La primera será un nuevo frente de conflicto en Europa Central. Hasta ahora, las fuerzas rusas sólo podían desplegarse hasta la frontera oriental de Ucrania, a varios cientos de kilómetros de Polonia y otros países de la OTAN al oeste de Ucrania. Cuando los rusos completen su operación, podrán estacionar fuerzas -terrestres, aéreas y de misiles- en bases del oeste de Ucrania, así como en Bielorrusia, que se ha convertido de hecho en una satrapía rusa.
Así, las fuerzas rusas se desplegarán a lo largo de todas las 650 millas de la frontera oriental de Polonia, así como a lo largo de las fronteras orientales de Eslovaquia y Hungría y la frontera norte de Rumanía. (Es probable que Moldavia quede también bajo control ruso, cuando las tropas rusas puedan formar un puente terrestre desde Crimea hasta la provincia escindida de Moldavia, Transnistria). Rusia sin Ucrania es, como dijo una vez el ex secretario de Estado Dean Acheson sobre la Unión Soviética, «el Alto Volta con cohetes». Rusia con Ucrania es un animal estratégico totalmente diferente.
La amenaza más inmediata será para los Estados bálticos. Rusia ya tiene fronteras directas con Estonia y Letonia y toca a Lituania a través de Bielorrusia y de su puesto de avanzada en Kaliningrado. Incluso antes de la invasión, algunos se preguntaban si la OTAN podría realmente defender a sus miembros bálticos de un ataque ruso. Una vez que Rusia haya completado su conquista de Ucrania, esa cuestión adquirirá una nueva urgencia.

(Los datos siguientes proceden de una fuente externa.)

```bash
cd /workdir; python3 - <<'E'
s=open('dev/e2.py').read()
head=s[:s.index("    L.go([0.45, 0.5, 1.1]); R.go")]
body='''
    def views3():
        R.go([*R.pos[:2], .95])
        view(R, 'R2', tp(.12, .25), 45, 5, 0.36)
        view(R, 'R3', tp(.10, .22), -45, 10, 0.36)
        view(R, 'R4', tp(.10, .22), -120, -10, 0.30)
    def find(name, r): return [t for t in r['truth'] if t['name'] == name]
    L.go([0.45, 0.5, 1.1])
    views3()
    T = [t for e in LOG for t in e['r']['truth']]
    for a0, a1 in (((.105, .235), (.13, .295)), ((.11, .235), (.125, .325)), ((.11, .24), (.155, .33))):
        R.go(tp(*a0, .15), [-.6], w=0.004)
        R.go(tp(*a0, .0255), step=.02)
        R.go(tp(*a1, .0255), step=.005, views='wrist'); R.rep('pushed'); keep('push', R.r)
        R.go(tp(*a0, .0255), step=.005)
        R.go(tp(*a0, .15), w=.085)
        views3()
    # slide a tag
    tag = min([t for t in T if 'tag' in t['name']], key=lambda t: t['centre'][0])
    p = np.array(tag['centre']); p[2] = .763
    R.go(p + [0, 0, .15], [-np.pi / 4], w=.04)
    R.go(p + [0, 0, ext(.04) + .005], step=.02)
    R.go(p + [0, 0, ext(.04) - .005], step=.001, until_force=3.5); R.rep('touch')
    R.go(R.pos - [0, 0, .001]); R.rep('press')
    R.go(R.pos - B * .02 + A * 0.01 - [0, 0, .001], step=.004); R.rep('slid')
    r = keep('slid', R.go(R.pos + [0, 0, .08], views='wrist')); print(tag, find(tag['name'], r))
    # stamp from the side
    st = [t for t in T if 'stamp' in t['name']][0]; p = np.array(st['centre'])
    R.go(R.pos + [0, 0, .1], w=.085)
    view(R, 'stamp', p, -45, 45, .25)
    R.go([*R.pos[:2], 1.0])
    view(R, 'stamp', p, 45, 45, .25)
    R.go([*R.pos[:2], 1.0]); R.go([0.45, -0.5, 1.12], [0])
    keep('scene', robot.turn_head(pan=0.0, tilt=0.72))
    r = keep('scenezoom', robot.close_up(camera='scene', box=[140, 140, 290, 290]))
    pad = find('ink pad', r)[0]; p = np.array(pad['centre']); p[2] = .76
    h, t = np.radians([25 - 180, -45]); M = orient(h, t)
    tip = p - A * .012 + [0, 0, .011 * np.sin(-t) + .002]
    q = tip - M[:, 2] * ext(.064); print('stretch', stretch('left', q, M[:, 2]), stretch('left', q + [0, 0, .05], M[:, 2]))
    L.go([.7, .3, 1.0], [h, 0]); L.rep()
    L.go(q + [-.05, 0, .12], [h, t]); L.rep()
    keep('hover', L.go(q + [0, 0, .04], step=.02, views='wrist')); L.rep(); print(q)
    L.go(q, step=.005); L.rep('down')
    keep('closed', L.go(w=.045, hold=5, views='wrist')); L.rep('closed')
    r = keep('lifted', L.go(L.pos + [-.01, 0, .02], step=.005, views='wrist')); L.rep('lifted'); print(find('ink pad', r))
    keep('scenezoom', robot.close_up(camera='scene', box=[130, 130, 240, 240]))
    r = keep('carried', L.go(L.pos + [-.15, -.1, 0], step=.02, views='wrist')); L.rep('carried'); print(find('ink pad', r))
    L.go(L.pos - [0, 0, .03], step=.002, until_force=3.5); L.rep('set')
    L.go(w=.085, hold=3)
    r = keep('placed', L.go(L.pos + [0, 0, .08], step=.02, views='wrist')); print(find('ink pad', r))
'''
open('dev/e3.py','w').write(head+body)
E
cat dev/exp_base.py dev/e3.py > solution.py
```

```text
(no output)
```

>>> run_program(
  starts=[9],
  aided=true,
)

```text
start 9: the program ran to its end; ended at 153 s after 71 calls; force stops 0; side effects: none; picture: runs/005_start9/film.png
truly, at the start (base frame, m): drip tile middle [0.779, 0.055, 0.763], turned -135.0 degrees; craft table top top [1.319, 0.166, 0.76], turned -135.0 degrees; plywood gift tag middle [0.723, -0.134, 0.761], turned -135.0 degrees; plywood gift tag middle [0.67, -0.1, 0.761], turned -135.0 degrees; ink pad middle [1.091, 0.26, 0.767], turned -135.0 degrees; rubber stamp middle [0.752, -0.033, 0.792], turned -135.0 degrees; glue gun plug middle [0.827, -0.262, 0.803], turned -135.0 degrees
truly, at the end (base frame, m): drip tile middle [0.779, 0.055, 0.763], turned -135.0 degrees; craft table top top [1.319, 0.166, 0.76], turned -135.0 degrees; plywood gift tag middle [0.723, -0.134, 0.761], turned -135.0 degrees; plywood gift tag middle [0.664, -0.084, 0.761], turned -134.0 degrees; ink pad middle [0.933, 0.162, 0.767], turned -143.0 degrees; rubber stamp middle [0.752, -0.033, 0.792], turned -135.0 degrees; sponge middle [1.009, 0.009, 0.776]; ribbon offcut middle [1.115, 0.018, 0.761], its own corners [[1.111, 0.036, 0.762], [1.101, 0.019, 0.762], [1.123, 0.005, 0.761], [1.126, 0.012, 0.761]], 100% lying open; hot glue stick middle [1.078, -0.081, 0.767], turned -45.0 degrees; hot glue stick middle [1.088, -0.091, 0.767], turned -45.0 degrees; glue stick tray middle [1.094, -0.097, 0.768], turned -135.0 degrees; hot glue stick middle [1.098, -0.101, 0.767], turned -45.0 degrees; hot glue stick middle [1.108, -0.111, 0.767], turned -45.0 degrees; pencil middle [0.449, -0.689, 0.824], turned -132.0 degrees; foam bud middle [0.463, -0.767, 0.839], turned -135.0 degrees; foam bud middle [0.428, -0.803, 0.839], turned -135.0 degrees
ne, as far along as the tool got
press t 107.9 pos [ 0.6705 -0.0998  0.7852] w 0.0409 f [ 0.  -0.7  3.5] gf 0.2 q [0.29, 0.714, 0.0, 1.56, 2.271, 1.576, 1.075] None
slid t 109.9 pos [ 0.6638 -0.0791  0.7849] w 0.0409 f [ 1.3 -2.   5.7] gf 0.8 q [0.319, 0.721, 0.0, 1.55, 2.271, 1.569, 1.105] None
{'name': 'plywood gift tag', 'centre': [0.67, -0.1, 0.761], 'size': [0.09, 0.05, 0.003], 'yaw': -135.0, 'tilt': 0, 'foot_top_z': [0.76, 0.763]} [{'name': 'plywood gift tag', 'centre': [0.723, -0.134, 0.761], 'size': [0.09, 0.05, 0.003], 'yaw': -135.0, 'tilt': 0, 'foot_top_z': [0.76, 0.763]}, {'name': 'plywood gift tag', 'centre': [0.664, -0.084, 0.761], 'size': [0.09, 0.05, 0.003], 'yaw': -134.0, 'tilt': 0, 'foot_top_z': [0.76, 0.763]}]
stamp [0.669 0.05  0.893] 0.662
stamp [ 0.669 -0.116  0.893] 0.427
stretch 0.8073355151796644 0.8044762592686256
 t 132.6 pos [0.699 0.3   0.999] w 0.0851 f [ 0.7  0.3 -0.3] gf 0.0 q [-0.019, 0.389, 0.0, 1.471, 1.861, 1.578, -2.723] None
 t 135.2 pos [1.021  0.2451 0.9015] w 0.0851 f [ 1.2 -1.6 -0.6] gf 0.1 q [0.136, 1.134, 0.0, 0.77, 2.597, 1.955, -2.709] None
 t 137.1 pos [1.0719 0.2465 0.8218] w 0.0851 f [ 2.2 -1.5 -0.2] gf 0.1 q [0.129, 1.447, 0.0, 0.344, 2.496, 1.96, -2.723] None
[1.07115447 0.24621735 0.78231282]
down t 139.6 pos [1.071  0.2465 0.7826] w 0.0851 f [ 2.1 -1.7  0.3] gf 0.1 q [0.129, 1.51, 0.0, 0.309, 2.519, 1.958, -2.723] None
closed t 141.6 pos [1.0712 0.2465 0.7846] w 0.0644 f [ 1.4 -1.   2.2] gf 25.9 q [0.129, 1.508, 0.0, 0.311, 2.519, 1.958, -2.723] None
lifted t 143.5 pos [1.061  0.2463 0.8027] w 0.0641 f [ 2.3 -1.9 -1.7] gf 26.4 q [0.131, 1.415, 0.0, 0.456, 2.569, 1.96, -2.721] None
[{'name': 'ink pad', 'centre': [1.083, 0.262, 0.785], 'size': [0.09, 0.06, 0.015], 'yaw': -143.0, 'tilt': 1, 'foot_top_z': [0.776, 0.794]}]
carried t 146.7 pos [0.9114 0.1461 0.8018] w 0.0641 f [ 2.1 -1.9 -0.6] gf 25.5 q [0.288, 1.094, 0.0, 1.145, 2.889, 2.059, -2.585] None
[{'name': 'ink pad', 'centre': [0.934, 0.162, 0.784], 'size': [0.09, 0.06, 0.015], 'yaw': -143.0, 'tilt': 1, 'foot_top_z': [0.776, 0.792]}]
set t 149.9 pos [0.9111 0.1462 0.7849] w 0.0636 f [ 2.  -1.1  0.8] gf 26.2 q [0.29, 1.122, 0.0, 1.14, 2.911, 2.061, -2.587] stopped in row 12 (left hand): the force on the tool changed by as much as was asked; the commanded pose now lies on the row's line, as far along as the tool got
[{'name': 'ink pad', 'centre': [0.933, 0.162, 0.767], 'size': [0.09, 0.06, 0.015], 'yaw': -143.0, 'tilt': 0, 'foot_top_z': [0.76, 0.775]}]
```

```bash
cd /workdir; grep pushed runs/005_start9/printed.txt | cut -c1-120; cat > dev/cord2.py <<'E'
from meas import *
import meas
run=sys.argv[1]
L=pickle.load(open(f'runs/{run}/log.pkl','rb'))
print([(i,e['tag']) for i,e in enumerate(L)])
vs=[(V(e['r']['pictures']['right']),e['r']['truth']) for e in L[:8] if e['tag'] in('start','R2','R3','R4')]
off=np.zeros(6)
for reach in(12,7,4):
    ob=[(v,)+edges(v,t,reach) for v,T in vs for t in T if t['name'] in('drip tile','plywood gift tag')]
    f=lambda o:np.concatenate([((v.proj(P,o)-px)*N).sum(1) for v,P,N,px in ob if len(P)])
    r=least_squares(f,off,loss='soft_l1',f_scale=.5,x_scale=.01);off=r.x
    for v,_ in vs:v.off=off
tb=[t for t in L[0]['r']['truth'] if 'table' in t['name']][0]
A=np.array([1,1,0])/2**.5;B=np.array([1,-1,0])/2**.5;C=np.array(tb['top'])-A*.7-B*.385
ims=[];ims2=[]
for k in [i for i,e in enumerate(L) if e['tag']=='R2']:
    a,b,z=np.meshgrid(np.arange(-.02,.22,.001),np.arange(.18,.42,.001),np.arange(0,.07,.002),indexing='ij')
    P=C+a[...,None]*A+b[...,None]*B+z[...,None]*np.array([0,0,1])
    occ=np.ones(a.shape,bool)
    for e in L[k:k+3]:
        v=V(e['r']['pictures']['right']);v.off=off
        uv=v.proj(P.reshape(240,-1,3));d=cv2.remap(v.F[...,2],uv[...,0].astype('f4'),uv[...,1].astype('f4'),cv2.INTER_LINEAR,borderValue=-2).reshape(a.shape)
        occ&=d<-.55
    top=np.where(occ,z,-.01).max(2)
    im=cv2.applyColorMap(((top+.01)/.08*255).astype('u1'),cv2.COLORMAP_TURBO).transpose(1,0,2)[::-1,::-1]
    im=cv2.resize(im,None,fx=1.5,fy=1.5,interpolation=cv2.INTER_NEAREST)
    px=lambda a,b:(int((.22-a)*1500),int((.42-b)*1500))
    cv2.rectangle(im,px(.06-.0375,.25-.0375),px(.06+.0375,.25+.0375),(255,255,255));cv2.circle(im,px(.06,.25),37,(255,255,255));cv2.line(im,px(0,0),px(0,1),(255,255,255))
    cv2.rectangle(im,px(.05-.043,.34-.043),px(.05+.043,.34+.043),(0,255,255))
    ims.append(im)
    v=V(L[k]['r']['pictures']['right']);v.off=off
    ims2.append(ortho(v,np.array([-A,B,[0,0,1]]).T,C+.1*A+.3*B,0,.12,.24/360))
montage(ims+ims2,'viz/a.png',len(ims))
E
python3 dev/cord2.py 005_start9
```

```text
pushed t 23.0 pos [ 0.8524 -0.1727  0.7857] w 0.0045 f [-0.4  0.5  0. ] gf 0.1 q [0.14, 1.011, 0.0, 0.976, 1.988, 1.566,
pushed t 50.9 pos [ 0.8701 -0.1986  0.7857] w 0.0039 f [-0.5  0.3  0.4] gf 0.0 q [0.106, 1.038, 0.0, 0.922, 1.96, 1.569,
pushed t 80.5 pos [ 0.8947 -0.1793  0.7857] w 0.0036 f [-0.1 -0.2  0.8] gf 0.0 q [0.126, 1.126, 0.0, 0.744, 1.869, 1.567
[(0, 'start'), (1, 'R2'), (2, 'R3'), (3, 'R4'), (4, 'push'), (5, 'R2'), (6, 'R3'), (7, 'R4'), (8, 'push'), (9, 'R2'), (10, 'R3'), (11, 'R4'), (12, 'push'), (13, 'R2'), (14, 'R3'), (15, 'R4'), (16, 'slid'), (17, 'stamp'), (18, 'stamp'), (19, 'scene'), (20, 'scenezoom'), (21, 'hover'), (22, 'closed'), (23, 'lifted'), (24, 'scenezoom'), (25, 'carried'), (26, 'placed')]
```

Uno de los posibles puntos conflictivos será Kaliningrado. Esta ciudad, sede de la Flota Rusa del Báltico, y su territorio circundante quedaron aislados del resto de Rusia cuando se desintegró la Unión Soviética. Desde entonces, los rusos sólo pueden acceder a Kaliningrado a través de Polonia y Lituania. Es de esperar que los rusos exijan un corredor directo que ponga franjas de estos países bajo control ruso. Pero incluso eso sería sólo una pieza de lo que seguramente será una nueva estrategia rusa para desvincular a los países bálticos de la OTAN, demostrando que la alianza ya no puede esperar proteger a esos países.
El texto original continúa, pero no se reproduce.